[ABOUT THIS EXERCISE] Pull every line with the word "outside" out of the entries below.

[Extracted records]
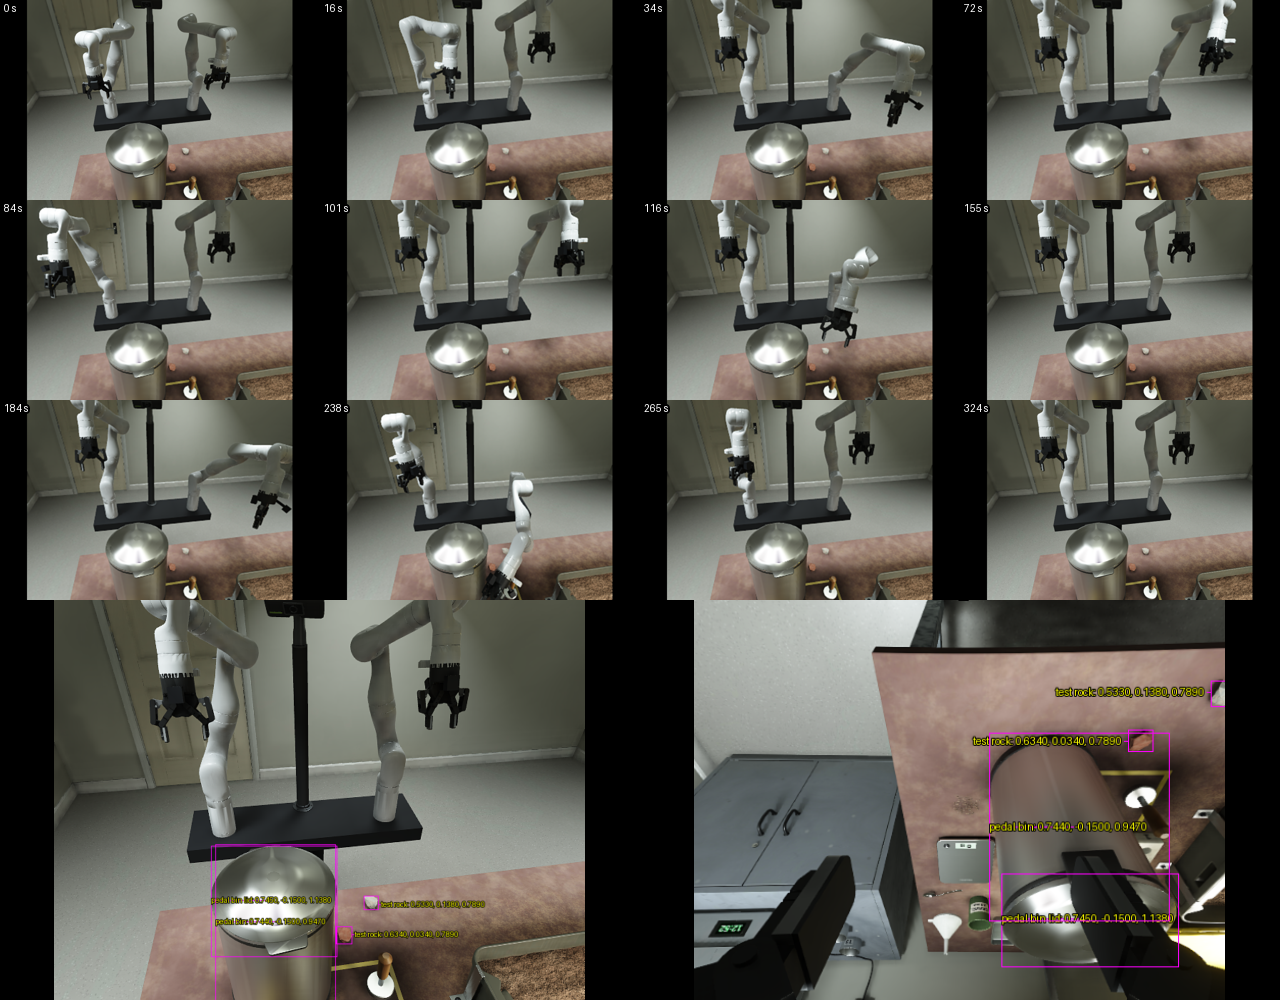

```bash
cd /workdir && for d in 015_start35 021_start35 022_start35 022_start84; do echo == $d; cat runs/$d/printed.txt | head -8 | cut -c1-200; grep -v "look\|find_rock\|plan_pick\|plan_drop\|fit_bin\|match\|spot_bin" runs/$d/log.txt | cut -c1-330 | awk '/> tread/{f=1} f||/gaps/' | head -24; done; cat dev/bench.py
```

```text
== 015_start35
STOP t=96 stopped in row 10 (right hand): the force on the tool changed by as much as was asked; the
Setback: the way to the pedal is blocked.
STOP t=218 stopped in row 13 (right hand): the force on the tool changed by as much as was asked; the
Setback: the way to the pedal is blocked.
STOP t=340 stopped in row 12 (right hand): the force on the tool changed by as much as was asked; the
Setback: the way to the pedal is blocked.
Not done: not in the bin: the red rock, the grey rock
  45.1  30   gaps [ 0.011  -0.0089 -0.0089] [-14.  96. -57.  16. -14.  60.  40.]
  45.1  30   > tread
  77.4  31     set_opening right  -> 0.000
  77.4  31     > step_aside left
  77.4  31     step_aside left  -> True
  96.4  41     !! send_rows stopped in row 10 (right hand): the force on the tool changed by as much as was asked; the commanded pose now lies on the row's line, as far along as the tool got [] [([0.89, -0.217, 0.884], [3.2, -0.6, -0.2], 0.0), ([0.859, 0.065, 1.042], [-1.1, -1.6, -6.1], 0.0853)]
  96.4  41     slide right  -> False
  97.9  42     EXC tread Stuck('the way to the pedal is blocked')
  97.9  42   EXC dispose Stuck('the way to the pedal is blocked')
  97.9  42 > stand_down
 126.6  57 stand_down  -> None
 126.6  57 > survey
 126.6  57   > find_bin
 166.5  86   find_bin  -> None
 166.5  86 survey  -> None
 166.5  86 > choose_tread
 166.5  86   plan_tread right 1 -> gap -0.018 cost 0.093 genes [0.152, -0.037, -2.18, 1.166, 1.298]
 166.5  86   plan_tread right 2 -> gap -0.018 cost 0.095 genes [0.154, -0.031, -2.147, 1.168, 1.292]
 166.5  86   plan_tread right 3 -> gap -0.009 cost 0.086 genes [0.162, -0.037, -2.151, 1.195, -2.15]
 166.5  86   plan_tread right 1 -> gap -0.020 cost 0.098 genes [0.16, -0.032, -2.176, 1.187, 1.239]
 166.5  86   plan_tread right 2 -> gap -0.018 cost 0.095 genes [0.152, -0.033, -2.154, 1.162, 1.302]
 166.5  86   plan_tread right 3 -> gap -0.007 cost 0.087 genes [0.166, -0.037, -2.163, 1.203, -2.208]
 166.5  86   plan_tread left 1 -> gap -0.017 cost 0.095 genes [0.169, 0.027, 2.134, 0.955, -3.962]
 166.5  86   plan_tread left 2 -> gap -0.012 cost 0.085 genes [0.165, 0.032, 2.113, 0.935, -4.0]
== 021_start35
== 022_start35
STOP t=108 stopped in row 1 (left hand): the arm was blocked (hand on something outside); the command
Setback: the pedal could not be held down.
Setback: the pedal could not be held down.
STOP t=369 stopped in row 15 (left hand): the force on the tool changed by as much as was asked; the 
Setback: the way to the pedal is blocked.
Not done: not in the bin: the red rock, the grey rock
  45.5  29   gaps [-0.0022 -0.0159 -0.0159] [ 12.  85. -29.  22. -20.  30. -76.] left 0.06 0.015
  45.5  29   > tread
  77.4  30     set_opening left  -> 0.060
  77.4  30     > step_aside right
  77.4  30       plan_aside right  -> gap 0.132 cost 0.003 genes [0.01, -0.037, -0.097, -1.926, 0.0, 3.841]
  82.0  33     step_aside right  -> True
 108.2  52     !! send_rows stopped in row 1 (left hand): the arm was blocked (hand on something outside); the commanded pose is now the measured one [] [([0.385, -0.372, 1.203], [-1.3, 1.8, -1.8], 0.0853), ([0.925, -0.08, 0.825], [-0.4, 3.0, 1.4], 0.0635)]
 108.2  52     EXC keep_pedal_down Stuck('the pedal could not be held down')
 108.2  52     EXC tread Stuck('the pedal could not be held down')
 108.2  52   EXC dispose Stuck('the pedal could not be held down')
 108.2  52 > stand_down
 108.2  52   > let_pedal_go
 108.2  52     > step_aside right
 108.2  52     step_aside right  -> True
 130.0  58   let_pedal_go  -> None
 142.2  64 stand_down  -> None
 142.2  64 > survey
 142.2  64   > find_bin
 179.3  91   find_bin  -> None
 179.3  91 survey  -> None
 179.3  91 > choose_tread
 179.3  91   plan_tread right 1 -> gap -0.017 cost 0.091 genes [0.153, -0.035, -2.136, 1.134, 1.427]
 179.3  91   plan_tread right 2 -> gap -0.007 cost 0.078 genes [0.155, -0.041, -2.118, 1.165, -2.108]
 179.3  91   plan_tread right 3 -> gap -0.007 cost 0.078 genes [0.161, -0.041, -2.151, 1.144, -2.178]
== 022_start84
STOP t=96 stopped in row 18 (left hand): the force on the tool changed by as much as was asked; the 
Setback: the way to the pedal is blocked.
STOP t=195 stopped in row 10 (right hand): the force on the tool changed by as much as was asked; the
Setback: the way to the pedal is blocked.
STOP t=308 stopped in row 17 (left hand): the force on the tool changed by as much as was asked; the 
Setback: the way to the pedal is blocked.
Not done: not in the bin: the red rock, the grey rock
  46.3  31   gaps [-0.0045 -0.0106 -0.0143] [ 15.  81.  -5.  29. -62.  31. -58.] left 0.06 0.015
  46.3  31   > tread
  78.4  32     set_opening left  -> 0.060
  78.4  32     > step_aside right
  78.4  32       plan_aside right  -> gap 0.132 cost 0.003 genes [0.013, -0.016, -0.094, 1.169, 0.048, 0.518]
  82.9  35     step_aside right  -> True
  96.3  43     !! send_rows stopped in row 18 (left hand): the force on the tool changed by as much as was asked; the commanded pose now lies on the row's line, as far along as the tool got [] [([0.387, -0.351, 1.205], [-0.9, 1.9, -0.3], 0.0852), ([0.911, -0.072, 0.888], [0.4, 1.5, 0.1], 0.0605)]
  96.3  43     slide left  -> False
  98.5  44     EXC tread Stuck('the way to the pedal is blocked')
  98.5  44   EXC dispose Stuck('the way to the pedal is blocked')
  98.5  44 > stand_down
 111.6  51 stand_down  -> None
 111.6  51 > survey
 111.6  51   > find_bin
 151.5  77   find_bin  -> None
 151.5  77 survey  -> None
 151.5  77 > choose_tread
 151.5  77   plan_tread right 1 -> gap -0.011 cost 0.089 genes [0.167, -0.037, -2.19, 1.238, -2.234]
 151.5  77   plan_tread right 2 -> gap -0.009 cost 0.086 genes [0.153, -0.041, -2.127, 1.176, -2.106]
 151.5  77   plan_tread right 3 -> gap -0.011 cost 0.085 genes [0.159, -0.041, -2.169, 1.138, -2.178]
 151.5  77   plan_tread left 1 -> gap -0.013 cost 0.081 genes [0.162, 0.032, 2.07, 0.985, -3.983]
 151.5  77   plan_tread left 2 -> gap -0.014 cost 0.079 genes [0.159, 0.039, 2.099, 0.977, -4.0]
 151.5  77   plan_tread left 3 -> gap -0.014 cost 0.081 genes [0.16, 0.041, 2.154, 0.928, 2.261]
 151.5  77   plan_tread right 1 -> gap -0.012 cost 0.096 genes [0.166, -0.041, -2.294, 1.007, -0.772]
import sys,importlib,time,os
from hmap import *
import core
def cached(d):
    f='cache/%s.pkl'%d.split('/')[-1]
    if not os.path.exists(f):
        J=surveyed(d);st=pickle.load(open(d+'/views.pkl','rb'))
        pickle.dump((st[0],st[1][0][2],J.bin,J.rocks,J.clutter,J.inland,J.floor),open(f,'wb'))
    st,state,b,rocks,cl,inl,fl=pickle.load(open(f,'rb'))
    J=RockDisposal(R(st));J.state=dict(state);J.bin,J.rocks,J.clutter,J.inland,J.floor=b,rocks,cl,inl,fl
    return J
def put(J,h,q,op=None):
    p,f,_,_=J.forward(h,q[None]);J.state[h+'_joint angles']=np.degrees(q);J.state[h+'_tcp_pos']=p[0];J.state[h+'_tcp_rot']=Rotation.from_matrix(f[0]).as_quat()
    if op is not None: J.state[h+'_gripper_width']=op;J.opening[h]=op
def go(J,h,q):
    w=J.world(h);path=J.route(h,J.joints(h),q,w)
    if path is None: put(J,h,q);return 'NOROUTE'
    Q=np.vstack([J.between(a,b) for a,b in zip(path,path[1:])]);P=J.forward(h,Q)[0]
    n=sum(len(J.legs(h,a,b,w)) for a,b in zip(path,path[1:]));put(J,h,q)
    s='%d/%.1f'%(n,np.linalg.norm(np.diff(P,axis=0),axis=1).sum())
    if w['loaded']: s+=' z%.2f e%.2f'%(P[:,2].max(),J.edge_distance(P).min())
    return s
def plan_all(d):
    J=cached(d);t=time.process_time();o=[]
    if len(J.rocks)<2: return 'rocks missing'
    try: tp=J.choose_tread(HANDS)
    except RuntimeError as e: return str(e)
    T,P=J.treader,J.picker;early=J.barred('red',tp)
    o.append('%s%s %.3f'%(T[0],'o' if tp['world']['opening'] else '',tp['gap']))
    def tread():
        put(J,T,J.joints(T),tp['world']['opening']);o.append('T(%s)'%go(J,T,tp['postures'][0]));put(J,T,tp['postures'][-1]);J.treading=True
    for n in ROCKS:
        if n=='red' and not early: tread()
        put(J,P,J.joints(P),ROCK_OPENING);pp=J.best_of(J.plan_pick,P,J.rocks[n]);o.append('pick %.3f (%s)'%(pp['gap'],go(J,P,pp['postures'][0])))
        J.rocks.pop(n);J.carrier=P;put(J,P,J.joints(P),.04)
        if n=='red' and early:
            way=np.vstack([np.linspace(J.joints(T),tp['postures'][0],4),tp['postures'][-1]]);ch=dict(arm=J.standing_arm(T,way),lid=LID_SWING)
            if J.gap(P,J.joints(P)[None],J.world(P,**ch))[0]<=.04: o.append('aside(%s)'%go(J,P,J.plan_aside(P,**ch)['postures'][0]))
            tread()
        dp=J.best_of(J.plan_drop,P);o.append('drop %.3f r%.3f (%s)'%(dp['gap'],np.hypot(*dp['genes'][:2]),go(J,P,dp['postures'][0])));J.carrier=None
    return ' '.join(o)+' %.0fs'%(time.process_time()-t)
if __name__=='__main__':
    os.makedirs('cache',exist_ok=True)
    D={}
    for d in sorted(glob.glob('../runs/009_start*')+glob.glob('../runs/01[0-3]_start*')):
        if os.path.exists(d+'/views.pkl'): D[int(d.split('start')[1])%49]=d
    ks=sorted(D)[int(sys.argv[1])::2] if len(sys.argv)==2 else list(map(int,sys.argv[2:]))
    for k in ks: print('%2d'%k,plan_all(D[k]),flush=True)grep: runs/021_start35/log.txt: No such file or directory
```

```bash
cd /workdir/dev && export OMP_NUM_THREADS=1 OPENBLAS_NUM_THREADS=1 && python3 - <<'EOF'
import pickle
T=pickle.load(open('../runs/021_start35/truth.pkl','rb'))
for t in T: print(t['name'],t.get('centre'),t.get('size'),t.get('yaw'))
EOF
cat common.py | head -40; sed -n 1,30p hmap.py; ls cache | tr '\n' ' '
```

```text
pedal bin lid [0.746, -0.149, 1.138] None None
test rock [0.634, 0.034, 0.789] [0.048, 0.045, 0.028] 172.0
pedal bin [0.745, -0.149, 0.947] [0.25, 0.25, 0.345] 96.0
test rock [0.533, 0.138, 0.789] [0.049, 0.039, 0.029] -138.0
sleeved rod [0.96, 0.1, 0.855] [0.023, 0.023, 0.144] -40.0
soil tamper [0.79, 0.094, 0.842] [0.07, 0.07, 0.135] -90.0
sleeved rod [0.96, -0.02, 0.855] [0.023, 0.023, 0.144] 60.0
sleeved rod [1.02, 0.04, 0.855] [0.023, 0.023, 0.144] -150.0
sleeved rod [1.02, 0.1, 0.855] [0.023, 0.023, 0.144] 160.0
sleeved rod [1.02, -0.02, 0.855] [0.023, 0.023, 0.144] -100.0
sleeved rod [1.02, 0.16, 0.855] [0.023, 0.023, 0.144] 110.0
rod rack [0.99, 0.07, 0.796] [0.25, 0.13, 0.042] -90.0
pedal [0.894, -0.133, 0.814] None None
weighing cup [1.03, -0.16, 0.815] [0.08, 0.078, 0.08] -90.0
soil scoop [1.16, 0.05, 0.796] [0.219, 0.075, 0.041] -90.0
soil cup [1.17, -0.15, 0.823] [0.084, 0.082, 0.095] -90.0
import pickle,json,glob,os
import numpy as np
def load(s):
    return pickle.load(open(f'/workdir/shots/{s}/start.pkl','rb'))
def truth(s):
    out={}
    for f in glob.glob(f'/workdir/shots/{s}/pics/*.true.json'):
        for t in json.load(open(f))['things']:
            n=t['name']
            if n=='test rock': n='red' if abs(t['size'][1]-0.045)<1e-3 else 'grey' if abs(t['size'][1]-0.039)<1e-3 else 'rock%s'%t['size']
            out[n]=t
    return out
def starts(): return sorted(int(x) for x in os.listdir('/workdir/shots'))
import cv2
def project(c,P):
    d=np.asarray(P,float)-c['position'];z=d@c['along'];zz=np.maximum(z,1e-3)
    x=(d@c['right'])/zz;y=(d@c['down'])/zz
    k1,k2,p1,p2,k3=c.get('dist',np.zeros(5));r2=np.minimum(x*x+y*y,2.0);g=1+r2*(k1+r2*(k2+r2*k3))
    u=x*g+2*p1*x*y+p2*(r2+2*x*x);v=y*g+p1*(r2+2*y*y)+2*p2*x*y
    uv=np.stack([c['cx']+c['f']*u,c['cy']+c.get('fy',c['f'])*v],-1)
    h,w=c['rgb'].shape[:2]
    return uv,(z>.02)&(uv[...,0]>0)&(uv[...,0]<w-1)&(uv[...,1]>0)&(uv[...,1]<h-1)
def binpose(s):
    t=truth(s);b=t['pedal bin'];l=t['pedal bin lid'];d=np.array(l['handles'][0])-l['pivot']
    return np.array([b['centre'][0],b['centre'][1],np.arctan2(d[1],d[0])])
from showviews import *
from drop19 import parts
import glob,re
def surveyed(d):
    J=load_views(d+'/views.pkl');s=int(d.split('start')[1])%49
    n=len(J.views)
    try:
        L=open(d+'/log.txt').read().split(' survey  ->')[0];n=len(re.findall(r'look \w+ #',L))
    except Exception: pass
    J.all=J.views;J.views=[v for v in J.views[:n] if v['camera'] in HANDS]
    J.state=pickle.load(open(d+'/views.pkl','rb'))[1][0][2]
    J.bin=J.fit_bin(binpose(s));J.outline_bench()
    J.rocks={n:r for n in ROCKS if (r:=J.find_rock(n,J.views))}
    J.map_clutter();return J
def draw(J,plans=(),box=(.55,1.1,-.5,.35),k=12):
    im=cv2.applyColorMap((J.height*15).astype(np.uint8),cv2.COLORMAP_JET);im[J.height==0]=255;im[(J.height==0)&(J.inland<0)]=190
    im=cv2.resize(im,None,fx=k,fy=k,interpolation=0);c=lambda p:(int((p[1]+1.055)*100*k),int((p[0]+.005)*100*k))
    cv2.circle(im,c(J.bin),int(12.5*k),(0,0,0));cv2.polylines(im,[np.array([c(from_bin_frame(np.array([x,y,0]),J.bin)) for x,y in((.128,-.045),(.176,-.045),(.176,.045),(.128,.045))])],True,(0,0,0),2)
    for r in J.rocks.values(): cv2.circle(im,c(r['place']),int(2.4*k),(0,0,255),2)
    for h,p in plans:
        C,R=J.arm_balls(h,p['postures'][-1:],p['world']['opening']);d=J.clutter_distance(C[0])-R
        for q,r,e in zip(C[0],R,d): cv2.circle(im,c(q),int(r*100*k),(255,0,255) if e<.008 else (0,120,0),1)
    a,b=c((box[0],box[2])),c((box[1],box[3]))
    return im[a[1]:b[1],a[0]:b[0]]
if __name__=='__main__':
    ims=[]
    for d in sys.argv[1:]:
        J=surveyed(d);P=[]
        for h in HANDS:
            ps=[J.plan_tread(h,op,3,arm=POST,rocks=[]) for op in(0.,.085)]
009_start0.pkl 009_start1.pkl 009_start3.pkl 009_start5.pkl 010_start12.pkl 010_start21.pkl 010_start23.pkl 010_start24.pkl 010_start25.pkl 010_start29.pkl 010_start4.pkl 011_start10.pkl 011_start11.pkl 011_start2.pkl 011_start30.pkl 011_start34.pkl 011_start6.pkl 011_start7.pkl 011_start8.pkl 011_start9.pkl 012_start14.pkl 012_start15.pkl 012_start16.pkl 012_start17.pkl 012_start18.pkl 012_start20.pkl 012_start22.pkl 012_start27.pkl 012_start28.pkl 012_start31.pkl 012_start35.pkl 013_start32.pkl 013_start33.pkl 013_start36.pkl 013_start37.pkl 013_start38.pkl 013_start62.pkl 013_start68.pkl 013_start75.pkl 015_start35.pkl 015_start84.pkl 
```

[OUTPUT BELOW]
STOP t=108 stopped in row 1 (left hand): the arm was blocked (hand on something outside); the command
 108.2  52     !! send_rows stopped in row 1 (left hand): the arm was blocked (hand on something outside); the commanded pose is now the measured one [] [([0.385, -0.372, 1.203], [-1.3, 1.8, -1.8], 0.0853), ([0.925, -0.08, 0.825], [-0.4, 3.0, 1.4], 0.0635)]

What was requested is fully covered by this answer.